Check out the latest news about proton therapy: this week, find out how this state-of-the-art treatment modality is helping cancer patients from all over the world overcome life-threatening challenges.
EYESIGHT RECOVERY WITH PROTON THERAPY
Brave Evie Hughes, a 6-year-old from North Wales who was told she would be permanently blind in one eye after she was diagnosed with a rare brain tumor, has stunned doctors to see again thanks to proton therapy treatment in the USA.

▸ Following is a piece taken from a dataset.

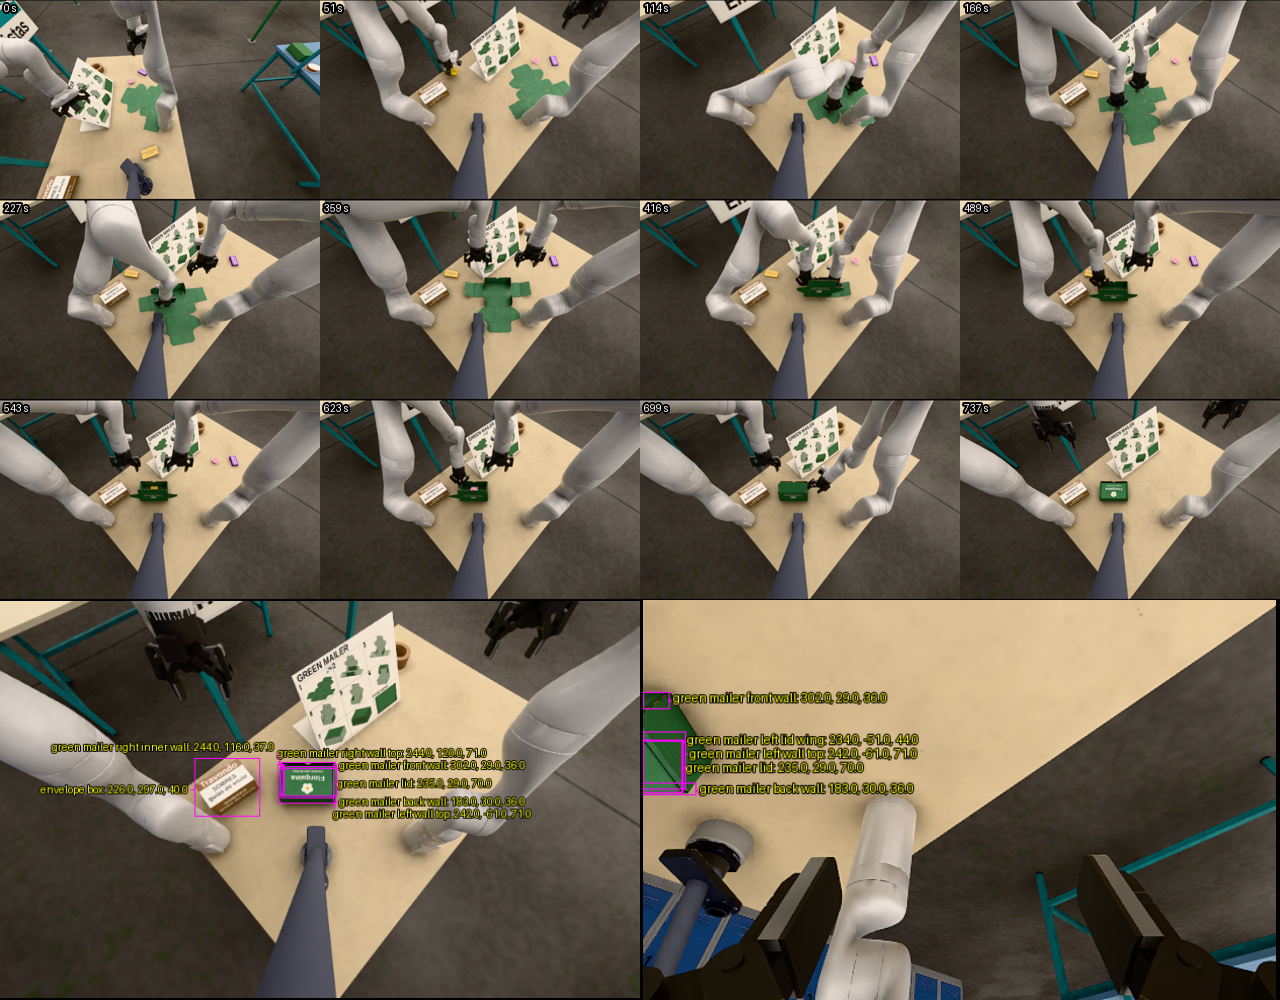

Evie was diagnosed after her schoolteacher recommended that she go for an eye test, and an optician found that the youngster was blind in her left eye and sent her for tests at Alder Hey Hospital in Liverpool. After an MRI, her parents learned that Evie had craniopharyngioma, a rare type of brain tumor, and would need proton therapy in the US. They held fundraising events in their community and launched a fundraising page, and raised an impressive £2,500 through crowdfunding along with further donations and events. Now Evie has finished her treatment at UF Health Proton Therapy Institute in Jacksonville, Florida and was able to ring the bell in hospital to celebrate being signed off. Against all odds, her sight is now beginning to come back thanks to proton therapy. Evie’s mom said her returning vision is something doctors have never witnessed before. “I feel like I have won the lottery, better than that even because Evie is starting to see again. All the medical people said she would be permanently blind in that eye. But ophthalmologists in the USA confirmed her peripheral vision is returning, something they have never witnessed before and called it a miracle,” she said. “The doctors won’t be able to say for certain if the proton therapy has been successful for another six months, she’s due to visit Alder Hey next week for a check up and there will be regular visits for the next few months.”
LIFE AFTER PROTON THERAPY
Steven Snyder of Roanoke Rapids in North Carolina, a former proton patient and member of the Brotherhood of the Balloon (BOB), was treated with proton therapy at MD Anderson in 2016.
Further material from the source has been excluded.